By Desie Heita
The chairman of the Namibian Stock Exchange, Peter Koep, has joined the financial sector in expressing discomfort with the implementation of Regulation 28, saying in the last five years equities have generated above average returns for all funds and pushed up growth on the bourse’s overall index.
The worst fear for Koep is the absence of suitable investment vehicles in which to pump the funds. He says this may bring about the risk of money wastage and abuse as happened with the Development Capital Portfolio (DCP) of the Government Institutions Pension Fund (GIPF).
Koep also said should the implementation of Regulation 28 see the light of day in its current format, it will drain the bourse of its lifeblood by 10 percent.
“The trend [of average returns for all funds in five years] flies in the face of the proposal by Government to reduce the maximum permissible investment in equities from a worldwide norm of 75 percent to 70 percent immediately and to a further 65 percent in a period of one year,” Koep said in the annual report of the NSX for the year ended 31 December 2007.
Regulation 28 serves to compel pension funds in Namibia to invest 5 percent of the funds in unlisted entities. Currently pension funds must invest up to 35 percent of their funds in Namibia, much of which is pumped into listed entities.

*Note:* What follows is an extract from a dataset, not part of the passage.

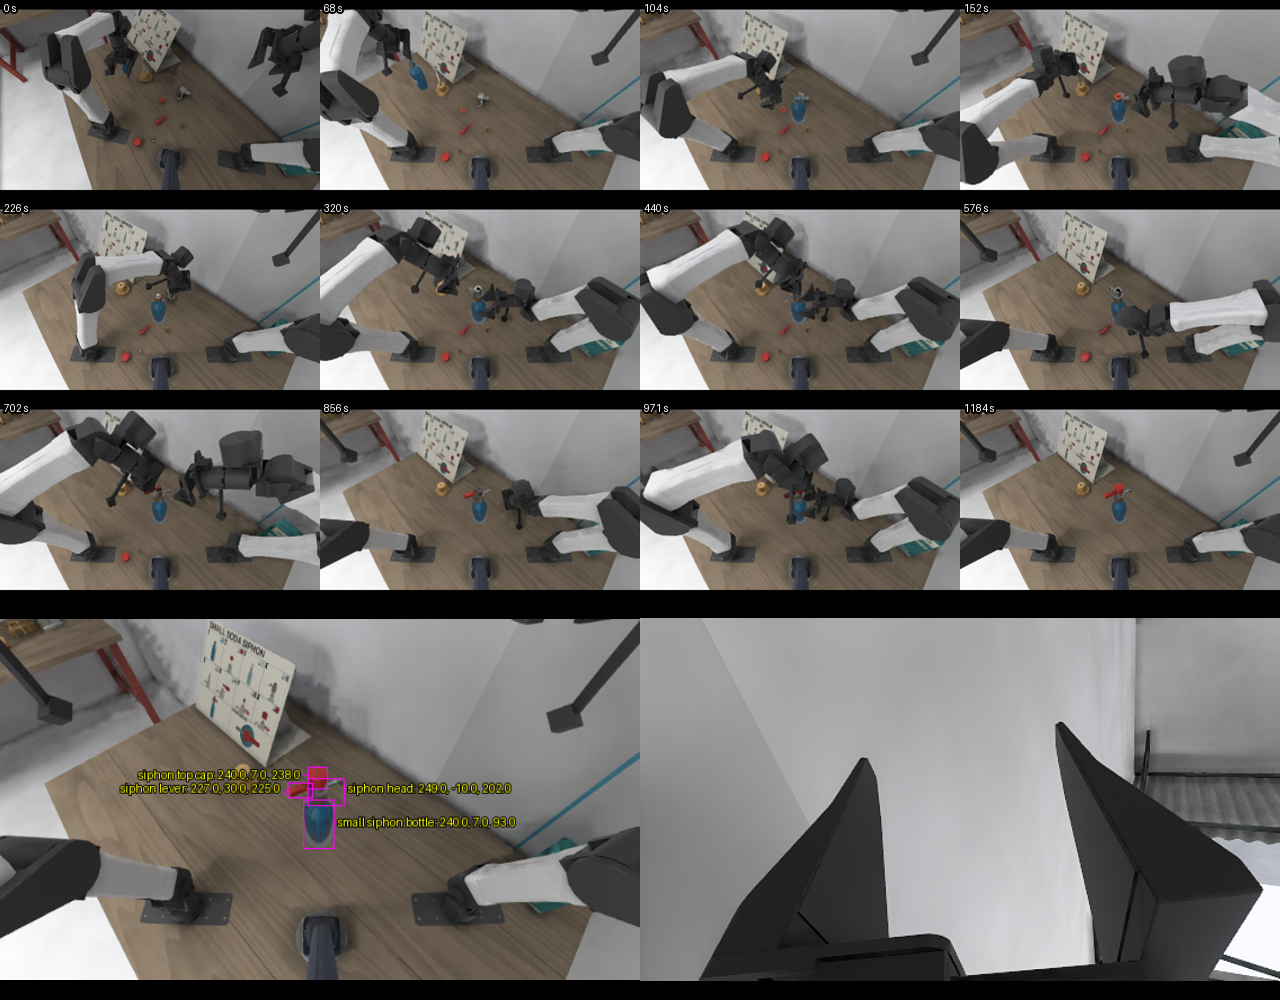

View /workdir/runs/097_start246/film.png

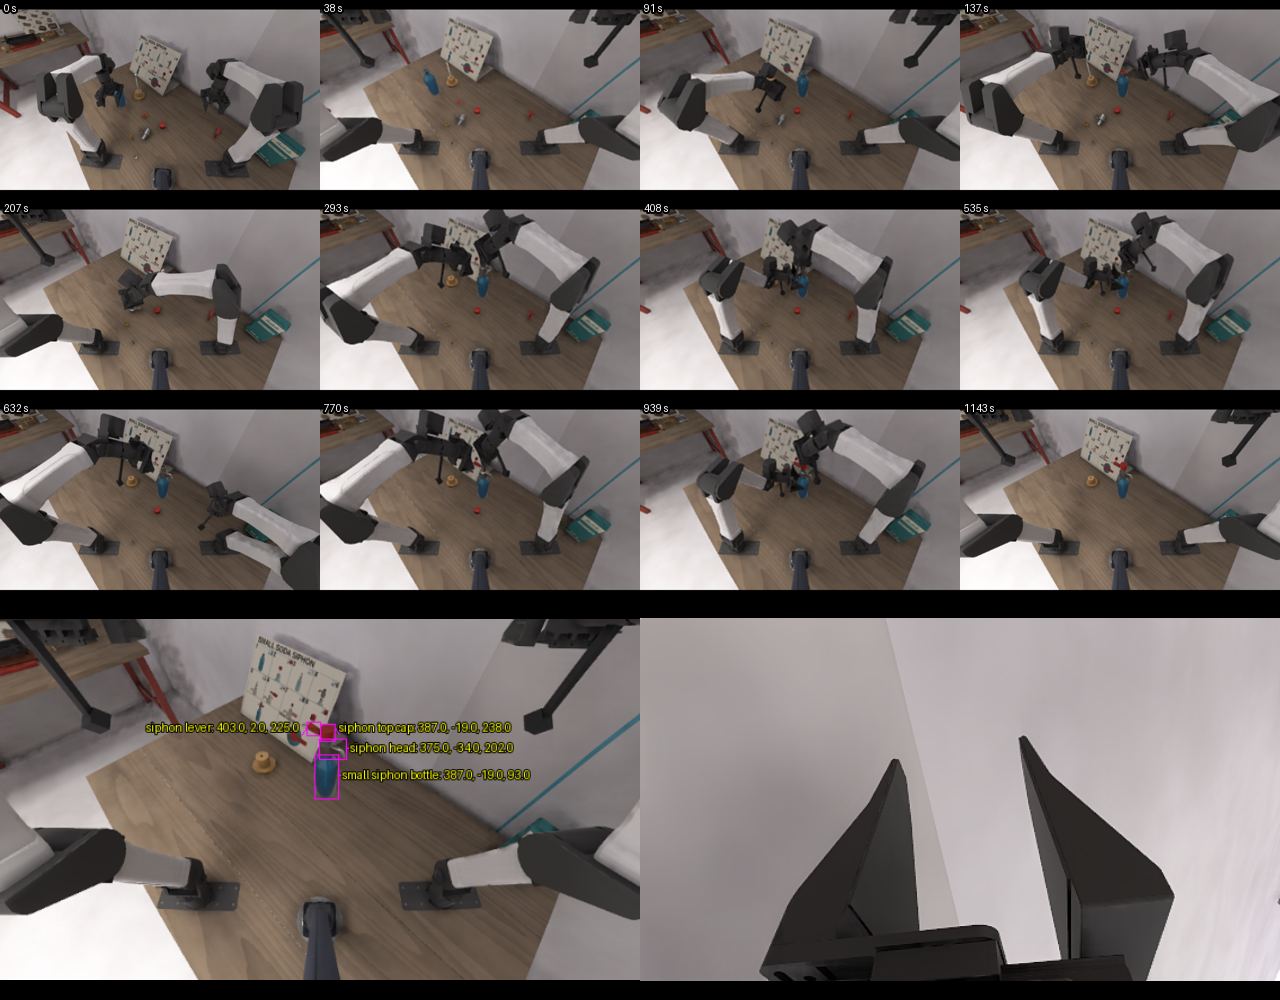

The Ministry of Finance said the amendment of Regulation 28 to compel the investment of 5 percent in unlisted entities is to stop the cash outflow from the country.
The implementation is phased in gradually with 2 percent being enforced this year, followed by a minimum of 3.5 percent next year and then 5 percent from 2010 onwards.
“It is difficult to envisage suitable investments for an immediate 2 percent of the funds value and an additional 1,5 percent per annum over the next two years without running the risk experienced by the GIPF in its DCP during the early part of this decade,” he said.
Koep said the new regulation, together with an additional amendment that will see a reduction in the percentages of funds invested in dual listed entities, is of concern to the Namibia Stock Exchange (NSX).
“This reduction was imposed by Government without confirming its intention to tap the medium term debt market in the next year,” said Koep.
The financial sector has long expressed concerns over the regulation, saying its wording is confusing and might give difficulties to the financial sector during implementation.
One of the problems expressed by the financial sector is the definition of unlisted investments, of which critics say the wording is too narrow as it does not explain whether this includes bonds by Government and parastatals.
Government would be redeeming its current bond of N$500 million by July and is expected to issue only one bond, of N$1,1 billion, which the sector said is too far below the market demand.